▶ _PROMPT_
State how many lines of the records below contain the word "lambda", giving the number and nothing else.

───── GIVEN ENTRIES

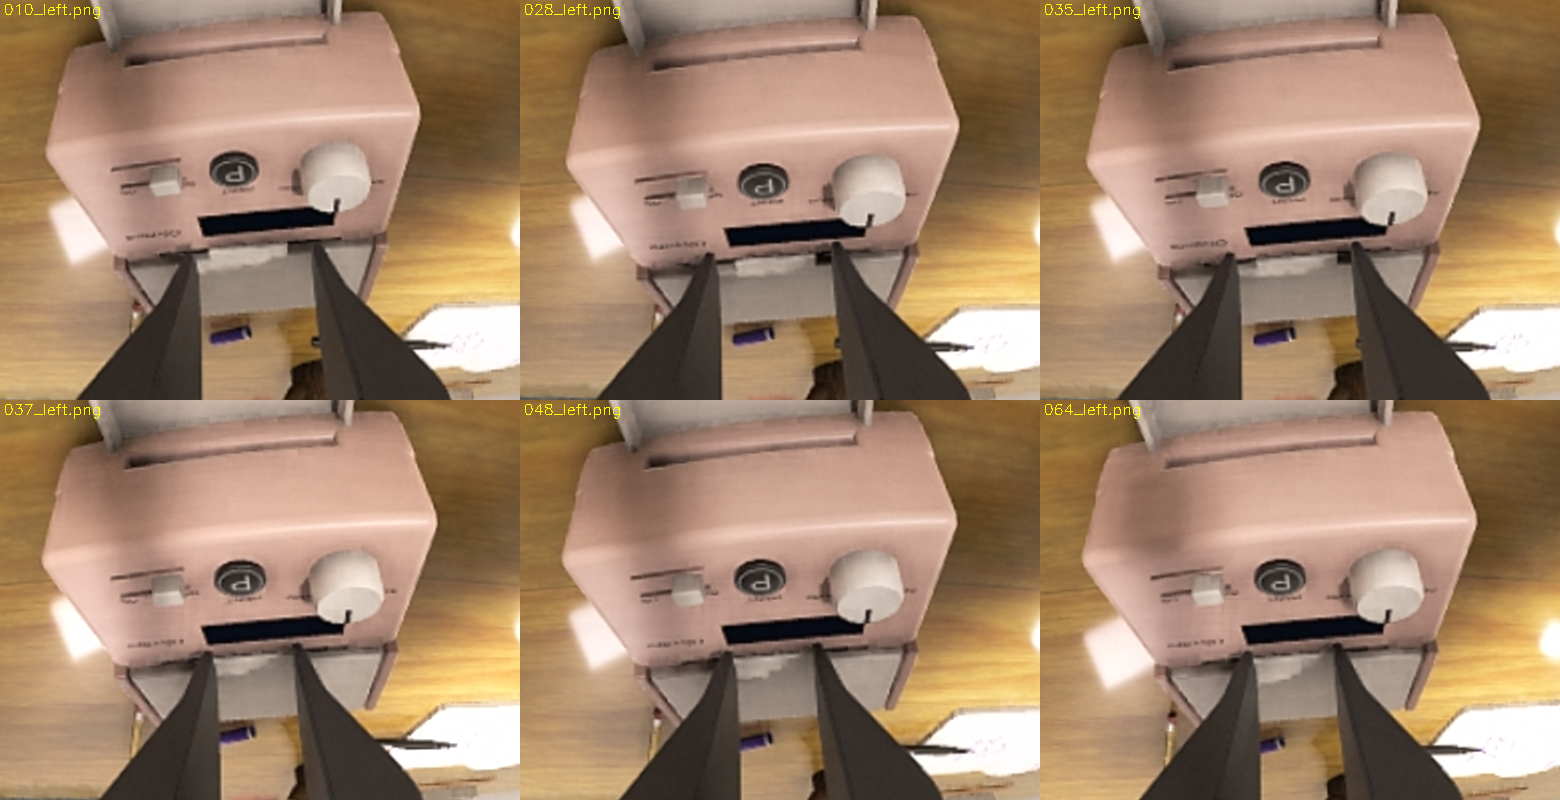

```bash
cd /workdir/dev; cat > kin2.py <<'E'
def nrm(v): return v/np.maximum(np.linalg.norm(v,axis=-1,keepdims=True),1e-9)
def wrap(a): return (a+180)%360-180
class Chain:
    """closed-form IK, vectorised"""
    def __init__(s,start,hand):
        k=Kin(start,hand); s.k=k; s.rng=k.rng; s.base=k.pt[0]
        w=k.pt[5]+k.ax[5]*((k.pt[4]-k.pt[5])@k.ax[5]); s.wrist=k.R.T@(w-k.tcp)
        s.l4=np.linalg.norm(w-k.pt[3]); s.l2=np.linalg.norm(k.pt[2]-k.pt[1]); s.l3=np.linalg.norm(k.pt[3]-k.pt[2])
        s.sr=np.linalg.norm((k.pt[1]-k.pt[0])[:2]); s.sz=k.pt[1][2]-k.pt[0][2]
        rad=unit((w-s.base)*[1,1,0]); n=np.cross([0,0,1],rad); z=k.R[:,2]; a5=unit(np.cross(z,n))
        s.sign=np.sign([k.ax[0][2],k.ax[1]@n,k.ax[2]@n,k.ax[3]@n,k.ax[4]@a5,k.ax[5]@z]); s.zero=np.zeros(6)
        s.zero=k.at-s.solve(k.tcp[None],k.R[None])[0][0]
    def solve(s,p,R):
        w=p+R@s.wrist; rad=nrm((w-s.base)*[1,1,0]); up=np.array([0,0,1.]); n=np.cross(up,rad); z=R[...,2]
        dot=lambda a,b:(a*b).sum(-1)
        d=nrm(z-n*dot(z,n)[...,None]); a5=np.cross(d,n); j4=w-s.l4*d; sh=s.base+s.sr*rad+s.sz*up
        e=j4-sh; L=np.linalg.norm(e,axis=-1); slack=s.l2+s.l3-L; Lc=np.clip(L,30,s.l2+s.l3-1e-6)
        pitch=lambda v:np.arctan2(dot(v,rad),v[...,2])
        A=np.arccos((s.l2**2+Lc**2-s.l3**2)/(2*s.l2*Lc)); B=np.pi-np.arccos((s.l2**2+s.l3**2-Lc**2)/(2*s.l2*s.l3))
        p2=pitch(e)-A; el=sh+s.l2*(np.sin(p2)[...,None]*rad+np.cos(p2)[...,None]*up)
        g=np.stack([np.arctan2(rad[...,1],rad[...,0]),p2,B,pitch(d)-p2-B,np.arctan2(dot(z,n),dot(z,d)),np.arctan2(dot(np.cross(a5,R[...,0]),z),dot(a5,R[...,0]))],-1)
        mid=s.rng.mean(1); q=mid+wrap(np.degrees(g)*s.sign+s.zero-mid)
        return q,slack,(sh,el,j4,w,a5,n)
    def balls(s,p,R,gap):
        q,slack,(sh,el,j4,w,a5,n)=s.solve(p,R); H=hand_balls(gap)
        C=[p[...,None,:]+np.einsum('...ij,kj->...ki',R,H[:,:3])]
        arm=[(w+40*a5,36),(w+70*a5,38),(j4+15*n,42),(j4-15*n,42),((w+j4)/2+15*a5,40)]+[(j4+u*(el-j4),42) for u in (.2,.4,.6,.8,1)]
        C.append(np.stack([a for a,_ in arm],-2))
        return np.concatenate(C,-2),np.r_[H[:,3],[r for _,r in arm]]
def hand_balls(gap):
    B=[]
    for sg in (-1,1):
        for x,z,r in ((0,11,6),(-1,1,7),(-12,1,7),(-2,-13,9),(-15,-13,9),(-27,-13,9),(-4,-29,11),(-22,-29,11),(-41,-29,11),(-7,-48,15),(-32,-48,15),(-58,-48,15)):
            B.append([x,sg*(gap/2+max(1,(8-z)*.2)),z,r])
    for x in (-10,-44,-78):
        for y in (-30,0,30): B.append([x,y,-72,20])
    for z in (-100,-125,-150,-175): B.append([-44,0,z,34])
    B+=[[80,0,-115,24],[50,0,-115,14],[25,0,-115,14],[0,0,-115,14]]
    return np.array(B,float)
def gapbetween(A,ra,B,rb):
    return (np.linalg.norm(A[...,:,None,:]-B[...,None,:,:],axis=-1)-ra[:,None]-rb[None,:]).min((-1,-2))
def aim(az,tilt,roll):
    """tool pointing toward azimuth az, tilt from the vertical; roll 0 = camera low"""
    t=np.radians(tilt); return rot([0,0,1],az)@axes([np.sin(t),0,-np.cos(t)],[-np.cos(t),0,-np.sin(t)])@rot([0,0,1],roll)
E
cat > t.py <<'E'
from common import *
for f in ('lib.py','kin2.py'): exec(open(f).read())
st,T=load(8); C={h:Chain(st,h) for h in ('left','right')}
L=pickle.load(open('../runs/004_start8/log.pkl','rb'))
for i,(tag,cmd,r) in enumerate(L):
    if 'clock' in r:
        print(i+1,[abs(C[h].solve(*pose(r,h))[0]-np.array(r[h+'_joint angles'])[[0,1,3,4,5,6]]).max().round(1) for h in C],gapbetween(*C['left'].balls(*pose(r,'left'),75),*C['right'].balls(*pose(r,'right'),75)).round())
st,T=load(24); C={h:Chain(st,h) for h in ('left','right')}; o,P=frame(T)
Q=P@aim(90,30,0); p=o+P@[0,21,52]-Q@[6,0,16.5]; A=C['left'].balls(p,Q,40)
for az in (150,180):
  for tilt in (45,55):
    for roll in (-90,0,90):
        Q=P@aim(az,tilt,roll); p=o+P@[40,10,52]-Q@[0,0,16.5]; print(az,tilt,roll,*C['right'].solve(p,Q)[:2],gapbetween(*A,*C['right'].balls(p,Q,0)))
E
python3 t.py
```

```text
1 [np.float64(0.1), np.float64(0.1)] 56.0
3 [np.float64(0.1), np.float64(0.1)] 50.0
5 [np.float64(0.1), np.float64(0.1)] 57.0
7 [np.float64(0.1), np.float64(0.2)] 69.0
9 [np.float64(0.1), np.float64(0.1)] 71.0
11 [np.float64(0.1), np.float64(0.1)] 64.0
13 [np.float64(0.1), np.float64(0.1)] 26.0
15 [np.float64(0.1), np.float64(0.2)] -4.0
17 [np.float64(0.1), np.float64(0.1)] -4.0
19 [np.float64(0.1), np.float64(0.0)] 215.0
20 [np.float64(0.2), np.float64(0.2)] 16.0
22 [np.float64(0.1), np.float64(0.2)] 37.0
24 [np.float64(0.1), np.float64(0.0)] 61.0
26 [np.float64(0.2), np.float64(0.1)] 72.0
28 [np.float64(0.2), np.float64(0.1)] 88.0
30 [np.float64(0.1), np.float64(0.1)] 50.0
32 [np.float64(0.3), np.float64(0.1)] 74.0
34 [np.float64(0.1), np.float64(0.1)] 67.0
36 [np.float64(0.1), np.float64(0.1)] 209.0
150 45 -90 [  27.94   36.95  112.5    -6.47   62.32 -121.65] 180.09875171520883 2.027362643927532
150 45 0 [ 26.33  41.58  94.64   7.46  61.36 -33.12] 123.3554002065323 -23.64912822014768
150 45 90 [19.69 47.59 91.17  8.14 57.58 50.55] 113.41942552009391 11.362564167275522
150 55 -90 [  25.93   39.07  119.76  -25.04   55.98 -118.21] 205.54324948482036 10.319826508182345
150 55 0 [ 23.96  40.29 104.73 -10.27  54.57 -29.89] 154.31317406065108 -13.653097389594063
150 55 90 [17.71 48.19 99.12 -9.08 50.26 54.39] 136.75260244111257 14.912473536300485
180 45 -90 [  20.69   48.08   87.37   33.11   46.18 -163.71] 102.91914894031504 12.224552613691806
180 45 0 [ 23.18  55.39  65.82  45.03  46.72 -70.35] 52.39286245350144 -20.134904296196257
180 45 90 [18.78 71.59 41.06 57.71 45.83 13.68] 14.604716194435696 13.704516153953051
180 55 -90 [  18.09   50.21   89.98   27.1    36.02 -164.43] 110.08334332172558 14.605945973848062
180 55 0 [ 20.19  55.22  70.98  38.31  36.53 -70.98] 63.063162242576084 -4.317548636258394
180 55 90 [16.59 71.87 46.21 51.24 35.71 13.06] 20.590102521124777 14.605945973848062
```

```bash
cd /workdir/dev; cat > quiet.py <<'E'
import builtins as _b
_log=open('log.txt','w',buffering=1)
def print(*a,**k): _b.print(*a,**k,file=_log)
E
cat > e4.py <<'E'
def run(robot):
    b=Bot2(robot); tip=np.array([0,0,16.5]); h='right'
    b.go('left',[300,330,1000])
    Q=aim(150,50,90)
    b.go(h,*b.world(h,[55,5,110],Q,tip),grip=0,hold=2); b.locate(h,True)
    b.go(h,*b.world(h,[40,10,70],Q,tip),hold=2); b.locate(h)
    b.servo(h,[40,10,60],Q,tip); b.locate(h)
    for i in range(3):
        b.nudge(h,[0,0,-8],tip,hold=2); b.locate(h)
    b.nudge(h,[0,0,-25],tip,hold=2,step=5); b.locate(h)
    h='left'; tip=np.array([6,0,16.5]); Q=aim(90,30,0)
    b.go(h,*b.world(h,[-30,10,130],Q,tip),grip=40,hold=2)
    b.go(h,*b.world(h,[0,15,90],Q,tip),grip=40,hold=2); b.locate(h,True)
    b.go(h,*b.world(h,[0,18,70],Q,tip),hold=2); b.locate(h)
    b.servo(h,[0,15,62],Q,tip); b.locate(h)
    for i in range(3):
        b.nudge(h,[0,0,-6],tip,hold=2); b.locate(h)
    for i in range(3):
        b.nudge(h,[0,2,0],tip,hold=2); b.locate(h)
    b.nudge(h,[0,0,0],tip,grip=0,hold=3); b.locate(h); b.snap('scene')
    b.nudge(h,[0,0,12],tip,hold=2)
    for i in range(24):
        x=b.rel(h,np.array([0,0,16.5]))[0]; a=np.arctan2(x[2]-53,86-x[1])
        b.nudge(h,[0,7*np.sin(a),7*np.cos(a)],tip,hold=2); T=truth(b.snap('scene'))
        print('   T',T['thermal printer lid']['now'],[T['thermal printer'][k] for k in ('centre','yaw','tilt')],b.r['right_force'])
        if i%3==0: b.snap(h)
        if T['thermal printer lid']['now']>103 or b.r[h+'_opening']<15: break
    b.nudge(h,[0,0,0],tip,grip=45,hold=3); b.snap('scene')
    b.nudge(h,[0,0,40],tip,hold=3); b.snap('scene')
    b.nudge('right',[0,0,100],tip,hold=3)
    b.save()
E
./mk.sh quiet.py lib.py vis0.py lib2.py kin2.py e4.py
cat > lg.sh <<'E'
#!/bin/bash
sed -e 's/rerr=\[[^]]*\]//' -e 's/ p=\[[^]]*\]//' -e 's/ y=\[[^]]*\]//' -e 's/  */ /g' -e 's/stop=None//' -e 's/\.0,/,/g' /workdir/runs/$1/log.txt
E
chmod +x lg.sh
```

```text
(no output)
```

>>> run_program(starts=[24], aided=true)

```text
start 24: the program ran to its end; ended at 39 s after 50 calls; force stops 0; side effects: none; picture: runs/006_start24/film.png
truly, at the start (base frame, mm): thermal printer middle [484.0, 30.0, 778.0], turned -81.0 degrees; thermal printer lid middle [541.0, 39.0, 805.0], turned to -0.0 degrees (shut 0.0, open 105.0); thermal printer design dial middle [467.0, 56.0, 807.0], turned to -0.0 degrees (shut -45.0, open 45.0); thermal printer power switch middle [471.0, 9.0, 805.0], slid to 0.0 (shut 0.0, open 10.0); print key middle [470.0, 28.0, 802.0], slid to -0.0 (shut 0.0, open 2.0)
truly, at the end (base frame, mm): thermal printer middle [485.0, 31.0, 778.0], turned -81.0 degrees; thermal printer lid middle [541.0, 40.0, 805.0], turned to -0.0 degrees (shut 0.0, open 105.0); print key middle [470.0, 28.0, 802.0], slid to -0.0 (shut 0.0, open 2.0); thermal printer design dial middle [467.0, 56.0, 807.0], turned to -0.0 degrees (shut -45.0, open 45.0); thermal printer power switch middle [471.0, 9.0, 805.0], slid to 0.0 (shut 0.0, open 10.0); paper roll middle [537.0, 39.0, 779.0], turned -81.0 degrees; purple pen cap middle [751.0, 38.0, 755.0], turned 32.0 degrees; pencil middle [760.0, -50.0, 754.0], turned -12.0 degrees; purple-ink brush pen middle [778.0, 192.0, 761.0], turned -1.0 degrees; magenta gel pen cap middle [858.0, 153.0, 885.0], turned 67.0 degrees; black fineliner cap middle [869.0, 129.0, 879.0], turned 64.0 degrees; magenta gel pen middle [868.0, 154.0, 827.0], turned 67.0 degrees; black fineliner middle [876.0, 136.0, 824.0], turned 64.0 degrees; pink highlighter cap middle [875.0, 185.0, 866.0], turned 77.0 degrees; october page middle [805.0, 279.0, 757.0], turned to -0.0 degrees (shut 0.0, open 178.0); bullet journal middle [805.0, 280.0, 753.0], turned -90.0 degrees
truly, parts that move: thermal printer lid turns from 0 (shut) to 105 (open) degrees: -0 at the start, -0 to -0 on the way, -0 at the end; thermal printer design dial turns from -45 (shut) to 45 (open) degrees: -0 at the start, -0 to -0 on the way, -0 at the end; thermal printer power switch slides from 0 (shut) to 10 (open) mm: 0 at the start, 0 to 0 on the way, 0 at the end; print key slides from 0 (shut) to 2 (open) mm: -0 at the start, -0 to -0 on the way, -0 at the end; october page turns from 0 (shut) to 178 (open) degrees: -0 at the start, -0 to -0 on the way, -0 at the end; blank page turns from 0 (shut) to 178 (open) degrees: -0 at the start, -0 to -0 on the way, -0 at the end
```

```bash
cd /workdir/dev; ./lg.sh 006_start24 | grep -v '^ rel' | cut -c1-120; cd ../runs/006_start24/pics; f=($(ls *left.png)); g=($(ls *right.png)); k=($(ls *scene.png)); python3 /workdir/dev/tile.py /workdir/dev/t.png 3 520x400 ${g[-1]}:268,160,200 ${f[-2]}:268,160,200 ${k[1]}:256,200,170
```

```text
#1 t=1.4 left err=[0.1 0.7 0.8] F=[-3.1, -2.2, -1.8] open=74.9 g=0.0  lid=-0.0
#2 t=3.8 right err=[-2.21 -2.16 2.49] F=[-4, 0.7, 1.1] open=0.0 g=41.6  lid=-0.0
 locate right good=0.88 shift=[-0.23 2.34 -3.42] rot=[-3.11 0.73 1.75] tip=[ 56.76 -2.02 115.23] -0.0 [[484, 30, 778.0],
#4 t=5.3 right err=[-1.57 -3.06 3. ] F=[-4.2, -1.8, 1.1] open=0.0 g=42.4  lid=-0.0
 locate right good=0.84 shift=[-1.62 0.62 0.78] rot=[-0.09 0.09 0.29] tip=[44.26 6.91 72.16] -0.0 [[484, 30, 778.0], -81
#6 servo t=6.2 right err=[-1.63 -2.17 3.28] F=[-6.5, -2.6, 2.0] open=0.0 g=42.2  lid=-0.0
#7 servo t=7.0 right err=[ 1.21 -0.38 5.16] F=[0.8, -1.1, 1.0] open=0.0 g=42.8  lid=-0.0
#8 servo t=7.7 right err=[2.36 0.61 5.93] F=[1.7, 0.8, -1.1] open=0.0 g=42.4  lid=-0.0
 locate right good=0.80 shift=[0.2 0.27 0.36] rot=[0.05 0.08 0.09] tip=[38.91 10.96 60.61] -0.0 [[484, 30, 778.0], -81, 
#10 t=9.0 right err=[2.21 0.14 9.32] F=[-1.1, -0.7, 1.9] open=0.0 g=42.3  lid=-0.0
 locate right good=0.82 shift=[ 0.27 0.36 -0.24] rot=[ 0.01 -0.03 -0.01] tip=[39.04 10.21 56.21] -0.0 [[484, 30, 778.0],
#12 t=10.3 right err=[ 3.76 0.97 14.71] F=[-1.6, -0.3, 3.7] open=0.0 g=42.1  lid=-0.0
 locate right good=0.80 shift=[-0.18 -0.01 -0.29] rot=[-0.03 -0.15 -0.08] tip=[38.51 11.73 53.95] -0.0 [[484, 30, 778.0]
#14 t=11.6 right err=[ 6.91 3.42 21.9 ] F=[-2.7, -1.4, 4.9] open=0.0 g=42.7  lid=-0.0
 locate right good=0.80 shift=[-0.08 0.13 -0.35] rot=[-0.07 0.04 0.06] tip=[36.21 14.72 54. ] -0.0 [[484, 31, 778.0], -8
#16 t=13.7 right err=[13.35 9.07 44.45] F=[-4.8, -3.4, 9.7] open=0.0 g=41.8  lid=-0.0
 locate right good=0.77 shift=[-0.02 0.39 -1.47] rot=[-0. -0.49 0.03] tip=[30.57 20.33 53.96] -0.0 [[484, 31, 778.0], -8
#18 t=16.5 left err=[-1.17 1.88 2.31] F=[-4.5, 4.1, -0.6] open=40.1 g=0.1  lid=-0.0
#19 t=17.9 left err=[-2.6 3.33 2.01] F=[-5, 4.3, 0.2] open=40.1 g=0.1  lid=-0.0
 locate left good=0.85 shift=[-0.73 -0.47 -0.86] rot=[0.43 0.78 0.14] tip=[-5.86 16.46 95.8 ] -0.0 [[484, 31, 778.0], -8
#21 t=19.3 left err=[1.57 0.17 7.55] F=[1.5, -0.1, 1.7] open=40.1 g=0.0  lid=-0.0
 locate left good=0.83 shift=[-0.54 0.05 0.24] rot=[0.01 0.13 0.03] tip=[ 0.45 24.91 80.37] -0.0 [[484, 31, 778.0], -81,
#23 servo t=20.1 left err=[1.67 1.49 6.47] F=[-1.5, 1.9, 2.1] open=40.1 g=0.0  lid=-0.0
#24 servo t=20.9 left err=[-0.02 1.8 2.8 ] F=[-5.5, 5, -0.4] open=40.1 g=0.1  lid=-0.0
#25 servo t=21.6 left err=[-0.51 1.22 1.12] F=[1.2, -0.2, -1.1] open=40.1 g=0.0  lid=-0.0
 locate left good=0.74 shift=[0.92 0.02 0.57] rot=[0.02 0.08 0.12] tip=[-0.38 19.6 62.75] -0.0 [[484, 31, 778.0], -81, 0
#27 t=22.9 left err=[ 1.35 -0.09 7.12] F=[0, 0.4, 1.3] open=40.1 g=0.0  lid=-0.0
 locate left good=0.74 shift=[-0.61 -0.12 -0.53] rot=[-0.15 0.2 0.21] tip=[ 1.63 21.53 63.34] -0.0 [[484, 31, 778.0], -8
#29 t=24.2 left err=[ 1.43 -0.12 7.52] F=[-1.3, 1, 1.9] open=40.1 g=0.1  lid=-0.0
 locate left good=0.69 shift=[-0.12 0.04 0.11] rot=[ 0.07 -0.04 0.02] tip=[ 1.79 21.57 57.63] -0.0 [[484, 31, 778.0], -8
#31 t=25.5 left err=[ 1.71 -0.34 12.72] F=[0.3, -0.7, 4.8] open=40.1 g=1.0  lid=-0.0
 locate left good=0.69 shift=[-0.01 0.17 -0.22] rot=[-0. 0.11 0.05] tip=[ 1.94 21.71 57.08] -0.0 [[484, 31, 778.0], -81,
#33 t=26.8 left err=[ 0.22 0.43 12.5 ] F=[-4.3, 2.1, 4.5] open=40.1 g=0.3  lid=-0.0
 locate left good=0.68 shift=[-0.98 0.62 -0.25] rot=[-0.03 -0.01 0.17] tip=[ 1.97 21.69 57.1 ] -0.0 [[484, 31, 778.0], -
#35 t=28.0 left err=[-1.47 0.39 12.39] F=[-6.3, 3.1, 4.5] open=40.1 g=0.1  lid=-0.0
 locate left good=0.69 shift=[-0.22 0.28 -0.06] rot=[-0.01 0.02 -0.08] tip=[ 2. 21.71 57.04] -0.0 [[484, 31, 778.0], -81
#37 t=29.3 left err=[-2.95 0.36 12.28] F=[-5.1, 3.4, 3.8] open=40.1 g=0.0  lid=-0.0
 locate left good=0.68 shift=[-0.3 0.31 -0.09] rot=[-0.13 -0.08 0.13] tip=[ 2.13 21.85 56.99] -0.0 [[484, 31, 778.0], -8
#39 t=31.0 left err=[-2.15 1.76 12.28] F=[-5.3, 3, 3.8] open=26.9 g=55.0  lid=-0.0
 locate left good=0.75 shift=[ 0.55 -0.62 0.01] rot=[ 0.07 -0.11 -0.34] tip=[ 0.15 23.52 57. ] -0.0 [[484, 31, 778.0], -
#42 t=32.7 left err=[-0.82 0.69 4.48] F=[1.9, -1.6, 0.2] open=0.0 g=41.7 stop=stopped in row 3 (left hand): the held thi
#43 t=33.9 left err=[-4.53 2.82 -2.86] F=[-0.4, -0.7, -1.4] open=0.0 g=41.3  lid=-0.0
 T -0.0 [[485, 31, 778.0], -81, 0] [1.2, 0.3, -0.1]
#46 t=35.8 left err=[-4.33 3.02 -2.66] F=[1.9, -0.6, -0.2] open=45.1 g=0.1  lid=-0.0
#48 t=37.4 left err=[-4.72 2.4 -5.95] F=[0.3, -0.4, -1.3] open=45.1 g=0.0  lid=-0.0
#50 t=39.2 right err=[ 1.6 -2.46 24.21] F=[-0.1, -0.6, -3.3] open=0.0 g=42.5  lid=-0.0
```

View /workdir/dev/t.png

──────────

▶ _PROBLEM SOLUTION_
2